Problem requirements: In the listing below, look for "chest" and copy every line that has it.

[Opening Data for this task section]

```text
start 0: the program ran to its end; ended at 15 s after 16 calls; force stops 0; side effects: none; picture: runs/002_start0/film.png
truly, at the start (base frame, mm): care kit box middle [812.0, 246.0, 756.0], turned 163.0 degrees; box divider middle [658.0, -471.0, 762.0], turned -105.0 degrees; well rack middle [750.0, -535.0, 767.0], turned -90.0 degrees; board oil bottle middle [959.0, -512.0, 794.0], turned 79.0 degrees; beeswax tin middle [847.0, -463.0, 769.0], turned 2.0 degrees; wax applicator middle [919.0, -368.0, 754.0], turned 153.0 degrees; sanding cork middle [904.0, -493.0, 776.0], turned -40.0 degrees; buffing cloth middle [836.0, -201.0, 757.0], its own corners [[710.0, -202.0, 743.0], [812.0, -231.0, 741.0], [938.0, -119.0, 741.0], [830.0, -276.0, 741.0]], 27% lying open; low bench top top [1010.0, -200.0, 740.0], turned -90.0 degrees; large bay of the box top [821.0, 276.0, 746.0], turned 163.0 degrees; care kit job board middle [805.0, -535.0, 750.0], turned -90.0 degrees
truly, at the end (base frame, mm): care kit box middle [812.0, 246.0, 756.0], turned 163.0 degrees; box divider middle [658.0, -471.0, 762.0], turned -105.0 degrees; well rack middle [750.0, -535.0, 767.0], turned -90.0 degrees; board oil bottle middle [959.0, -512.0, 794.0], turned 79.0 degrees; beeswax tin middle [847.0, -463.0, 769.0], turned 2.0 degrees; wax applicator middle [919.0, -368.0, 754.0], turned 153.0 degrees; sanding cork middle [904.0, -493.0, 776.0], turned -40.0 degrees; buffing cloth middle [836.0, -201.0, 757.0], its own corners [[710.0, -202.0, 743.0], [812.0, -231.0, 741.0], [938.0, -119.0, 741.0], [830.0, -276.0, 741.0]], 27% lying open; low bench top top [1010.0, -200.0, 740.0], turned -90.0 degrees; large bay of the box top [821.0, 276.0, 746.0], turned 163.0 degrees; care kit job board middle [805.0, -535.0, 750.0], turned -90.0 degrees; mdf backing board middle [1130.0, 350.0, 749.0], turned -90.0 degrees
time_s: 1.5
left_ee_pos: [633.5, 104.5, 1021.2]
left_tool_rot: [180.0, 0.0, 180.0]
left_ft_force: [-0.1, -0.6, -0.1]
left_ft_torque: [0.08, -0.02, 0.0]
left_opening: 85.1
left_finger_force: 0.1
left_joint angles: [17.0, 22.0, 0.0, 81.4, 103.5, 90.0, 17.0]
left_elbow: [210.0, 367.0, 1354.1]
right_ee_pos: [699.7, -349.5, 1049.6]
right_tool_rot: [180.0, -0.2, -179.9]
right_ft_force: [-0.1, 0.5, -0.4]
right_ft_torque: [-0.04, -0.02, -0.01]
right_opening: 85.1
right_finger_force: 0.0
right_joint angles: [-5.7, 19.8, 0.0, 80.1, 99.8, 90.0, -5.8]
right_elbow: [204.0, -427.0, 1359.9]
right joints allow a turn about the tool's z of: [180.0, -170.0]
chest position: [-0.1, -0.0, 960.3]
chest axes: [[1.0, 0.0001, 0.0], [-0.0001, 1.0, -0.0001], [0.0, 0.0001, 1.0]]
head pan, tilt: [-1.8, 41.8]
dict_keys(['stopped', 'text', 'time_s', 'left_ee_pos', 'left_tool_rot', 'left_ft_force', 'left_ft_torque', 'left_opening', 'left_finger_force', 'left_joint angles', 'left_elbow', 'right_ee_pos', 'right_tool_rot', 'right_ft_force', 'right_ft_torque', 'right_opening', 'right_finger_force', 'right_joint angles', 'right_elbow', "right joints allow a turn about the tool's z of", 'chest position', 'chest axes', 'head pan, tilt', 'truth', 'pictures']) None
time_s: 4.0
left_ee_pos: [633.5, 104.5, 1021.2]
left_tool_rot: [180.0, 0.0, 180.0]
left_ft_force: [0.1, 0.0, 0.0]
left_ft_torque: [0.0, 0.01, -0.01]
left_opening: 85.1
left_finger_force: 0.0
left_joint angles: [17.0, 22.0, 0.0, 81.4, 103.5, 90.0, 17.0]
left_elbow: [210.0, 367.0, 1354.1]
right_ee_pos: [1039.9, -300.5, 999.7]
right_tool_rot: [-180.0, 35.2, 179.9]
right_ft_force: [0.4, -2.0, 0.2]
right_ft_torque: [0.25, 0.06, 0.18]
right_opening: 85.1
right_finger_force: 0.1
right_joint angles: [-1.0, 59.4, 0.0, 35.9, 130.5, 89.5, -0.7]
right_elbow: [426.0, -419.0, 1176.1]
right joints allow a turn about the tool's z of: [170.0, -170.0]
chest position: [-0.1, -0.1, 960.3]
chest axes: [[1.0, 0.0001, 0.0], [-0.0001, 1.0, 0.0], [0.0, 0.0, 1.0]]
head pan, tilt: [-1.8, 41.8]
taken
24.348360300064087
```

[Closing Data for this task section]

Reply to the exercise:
chest position: [-0.1, -0.0, 960.3]
chest axes: [[1.0, 0.0001, 0.0], [-0.0001, 1.0, -0.0001], [0.0, 0.0001, 1.0]]
dict_keys(['stopped', 'text', 'time_s', 'left_ee_pos', 'left_tool_rot', 'left_ft_force', 'left_ft_torque', 'left_opening', 'left_finger_force', 'left_joint angles', 'left_elbow', 'right_ee_pos', 'right_tool_rot', 'right_ft_force', 'right_ft_torque', 'right_opening', 'right_finger_force', 'right_joint angles', 'right_elbow', "right joints allow a turn about the tool's z of", 'chest position', 'chest axes', 'head pan, tilt', 'truth', 'pictures']) None
chest position: [-0.1, -0.1, 960.3]
chest axes: [[1.0, 0.0001, 0.0], [-0.0001, 1.0, 0.0], [0.0, 0.0, 1.0]]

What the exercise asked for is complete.